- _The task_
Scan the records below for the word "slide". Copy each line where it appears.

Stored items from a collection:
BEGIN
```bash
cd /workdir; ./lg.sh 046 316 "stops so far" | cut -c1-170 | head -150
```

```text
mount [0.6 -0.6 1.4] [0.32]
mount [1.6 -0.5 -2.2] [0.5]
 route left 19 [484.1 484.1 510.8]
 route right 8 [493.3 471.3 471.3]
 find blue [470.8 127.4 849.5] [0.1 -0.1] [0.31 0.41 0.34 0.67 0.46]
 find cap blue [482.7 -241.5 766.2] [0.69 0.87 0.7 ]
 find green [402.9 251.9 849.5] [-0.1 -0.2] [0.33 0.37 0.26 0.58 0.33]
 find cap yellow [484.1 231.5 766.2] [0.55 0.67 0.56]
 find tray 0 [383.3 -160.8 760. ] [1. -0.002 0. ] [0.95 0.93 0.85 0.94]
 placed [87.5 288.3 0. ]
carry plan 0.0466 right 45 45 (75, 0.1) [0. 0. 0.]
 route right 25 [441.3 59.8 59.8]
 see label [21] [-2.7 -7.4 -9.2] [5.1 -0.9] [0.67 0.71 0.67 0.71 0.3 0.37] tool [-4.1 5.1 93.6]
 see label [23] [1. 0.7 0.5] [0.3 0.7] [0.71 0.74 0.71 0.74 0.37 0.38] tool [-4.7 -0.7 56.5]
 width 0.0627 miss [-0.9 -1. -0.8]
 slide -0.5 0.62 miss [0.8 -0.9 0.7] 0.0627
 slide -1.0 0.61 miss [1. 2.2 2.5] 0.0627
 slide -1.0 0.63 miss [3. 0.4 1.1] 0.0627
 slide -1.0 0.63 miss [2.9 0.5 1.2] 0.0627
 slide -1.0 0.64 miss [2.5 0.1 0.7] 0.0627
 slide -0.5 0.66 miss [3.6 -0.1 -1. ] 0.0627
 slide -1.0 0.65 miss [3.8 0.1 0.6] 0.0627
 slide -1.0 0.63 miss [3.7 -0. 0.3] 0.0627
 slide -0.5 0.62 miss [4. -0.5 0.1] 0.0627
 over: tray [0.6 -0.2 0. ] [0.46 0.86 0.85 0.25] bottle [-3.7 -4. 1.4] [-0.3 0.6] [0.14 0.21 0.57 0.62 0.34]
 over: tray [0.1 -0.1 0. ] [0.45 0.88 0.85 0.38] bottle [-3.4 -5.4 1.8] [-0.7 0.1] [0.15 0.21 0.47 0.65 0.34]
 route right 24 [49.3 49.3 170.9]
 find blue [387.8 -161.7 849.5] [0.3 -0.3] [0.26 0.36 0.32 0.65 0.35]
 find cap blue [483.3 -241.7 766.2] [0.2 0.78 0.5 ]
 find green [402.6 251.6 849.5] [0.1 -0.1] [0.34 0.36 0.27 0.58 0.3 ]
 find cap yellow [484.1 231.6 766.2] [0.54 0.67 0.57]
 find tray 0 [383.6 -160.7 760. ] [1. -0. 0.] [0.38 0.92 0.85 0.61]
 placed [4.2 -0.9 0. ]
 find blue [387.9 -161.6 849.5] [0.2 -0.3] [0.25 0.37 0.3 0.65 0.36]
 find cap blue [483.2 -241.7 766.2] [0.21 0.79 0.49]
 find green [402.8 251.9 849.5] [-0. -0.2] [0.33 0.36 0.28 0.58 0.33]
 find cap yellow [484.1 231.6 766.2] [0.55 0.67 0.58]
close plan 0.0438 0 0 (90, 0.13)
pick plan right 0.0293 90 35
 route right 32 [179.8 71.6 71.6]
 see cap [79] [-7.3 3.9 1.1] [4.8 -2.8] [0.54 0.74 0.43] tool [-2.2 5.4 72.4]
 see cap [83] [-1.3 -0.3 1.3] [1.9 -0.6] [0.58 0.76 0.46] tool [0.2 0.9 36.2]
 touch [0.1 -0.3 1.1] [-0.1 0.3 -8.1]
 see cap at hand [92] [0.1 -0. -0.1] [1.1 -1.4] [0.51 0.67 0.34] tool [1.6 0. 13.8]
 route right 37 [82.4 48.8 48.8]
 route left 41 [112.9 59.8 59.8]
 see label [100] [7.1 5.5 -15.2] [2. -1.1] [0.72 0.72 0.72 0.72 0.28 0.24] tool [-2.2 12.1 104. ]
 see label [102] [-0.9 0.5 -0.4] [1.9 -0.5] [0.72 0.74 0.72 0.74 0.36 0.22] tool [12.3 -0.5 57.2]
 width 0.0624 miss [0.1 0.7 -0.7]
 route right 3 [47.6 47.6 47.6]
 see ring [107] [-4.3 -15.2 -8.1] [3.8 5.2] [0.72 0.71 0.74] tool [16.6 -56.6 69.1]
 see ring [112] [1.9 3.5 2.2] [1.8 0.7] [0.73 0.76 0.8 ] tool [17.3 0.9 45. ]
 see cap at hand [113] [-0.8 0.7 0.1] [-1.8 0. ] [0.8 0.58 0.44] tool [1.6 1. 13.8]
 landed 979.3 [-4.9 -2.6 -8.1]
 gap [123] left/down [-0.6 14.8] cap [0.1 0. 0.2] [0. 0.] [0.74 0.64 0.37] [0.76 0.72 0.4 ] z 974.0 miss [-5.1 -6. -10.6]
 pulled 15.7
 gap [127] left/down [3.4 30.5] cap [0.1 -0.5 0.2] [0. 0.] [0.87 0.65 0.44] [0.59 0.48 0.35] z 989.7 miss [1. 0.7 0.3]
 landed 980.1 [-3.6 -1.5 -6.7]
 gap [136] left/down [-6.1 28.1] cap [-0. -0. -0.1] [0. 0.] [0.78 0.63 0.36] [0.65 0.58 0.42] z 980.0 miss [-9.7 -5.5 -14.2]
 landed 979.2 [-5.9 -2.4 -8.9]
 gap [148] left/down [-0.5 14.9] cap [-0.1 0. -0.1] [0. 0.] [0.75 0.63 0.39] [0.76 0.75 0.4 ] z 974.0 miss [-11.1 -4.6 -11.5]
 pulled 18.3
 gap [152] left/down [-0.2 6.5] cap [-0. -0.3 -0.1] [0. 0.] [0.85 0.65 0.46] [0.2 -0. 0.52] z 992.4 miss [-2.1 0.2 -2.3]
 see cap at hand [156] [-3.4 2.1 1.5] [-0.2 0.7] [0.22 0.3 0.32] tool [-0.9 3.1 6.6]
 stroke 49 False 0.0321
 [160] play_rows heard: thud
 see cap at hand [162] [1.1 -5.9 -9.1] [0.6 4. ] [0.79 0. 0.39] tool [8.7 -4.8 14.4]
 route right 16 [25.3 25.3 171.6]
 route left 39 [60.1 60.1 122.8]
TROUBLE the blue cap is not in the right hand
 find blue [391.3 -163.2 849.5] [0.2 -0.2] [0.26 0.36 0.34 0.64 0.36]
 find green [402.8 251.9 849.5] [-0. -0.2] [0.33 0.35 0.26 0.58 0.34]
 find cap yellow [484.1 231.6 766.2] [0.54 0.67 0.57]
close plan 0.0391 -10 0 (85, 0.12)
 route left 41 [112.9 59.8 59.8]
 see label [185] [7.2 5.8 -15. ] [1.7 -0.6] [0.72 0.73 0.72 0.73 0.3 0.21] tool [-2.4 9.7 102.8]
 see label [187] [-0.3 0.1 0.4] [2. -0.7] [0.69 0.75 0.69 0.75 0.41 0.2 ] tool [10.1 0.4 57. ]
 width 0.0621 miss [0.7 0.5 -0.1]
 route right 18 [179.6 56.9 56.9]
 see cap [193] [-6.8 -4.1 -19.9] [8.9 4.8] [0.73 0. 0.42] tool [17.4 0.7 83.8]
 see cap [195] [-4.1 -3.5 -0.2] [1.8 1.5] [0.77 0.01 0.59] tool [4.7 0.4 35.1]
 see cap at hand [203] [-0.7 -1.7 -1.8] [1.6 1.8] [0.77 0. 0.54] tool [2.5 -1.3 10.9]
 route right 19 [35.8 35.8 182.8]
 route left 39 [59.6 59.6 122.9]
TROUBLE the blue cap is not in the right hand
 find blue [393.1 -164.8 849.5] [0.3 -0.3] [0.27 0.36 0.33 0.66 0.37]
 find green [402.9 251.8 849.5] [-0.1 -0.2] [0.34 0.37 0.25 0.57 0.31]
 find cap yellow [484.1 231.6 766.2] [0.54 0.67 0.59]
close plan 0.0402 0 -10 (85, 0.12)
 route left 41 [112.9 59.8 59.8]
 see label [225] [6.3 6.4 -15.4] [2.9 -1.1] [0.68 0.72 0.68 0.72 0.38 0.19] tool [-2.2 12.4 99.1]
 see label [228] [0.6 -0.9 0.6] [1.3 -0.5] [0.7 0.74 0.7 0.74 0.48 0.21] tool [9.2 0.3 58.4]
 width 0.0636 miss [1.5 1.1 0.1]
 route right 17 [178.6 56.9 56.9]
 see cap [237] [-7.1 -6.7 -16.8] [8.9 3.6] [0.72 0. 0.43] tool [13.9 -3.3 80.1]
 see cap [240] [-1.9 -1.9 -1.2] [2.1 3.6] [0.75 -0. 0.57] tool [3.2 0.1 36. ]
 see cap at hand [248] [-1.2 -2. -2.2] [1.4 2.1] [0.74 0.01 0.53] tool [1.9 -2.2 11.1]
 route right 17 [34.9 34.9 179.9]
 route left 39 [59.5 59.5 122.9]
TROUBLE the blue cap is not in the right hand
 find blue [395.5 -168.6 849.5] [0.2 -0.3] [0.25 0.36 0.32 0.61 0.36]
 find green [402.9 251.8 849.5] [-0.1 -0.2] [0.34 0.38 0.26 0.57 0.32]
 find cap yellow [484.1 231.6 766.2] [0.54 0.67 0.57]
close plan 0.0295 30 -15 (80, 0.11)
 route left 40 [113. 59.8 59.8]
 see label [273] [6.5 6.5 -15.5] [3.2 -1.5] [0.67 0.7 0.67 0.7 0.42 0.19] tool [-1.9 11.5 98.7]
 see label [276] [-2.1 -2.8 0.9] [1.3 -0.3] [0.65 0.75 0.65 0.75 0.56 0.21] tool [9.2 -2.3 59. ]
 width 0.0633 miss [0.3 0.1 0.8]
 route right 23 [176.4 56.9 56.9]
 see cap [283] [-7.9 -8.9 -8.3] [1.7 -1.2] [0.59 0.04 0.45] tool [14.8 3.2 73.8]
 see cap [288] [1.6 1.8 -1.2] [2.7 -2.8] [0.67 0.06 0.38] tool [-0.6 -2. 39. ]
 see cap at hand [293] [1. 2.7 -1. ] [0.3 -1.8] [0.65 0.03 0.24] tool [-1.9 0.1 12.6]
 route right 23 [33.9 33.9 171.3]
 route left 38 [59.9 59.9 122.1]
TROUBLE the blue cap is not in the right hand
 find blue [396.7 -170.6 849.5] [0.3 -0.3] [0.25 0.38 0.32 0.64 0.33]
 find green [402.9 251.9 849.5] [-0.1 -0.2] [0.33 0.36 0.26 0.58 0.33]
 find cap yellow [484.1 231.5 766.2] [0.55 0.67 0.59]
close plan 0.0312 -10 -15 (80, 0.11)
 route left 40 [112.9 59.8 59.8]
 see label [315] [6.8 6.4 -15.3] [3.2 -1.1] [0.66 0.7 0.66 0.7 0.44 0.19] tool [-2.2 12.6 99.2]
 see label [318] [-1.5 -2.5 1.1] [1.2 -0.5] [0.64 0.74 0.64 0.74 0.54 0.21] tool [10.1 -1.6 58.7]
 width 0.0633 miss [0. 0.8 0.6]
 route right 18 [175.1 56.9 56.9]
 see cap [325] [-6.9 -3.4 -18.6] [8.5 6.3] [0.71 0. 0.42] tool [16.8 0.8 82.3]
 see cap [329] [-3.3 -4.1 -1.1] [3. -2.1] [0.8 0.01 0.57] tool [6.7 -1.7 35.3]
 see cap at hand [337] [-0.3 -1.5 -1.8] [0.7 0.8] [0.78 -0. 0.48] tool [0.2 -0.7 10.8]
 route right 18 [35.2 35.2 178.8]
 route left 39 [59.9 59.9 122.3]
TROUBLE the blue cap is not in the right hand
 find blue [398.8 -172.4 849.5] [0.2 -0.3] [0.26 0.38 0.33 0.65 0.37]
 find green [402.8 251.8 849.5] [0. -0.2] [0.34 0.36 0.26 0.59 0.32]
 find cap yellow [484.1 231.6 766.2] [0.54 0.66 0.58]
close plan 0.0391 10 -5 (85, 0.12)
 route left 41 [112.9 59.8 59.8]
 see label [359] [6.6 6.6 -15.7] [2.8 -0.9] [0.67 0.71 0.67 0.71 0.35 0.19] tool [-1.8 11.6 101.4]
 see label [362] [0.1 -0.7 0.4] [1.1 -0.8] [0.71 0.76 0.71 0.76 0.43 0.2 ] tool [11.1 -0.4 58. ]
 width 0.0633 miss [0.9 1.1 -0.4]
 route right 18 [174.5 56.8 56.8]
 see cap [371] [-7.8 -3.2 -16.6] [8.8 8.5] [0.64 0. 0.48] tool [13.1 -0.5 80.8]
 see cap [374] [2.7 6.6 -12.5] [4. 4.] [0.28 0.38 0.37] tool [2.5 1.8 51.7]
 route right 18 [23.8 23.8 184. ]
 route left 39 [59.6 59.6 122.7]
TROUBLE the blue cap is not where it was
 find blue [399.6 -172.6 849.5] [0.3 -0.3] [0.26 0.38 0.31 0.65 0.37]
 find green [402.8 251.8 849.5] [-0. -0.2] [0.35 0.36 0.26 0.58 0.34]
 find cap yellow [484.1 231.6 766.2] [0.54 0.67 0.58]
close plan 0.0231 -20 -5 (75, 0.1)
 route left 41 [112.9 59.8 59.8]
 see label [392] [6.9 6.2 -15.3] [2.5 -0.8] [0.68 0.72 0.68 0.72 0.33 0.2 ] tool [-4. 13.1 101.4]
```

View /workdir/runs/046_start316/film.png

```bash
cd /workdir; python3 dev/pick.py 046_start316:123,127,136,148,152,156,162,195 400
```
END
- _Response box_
 slide -0.5 0.62 miss [0.8 -0.9 0.7] 0.0627
 slide -1.0 0.61 miss [1. 2.2 2.5] 0.0627
 slide -1.0 0.63 miss [3. 0.4 1.1] 0.0627
 slide -1.0 0.63 miss [2.9 0.5 1.2] 0.0627
 slide -1.0 0.64 miss [2.5 0.1 0.7] 0.0627
 slide -0.5 0.66 miss [3.6 -0.1 -1. ] 0.0627
 slide -1.0 0.65 miss [3.8 0.1 0.6] 0.0627
 slide -1.0 0.63 miss [3.7 -0. 0.3] 0.0627
 slide -0.5 0.62 miss [4. -0.5 0.1] 0.0627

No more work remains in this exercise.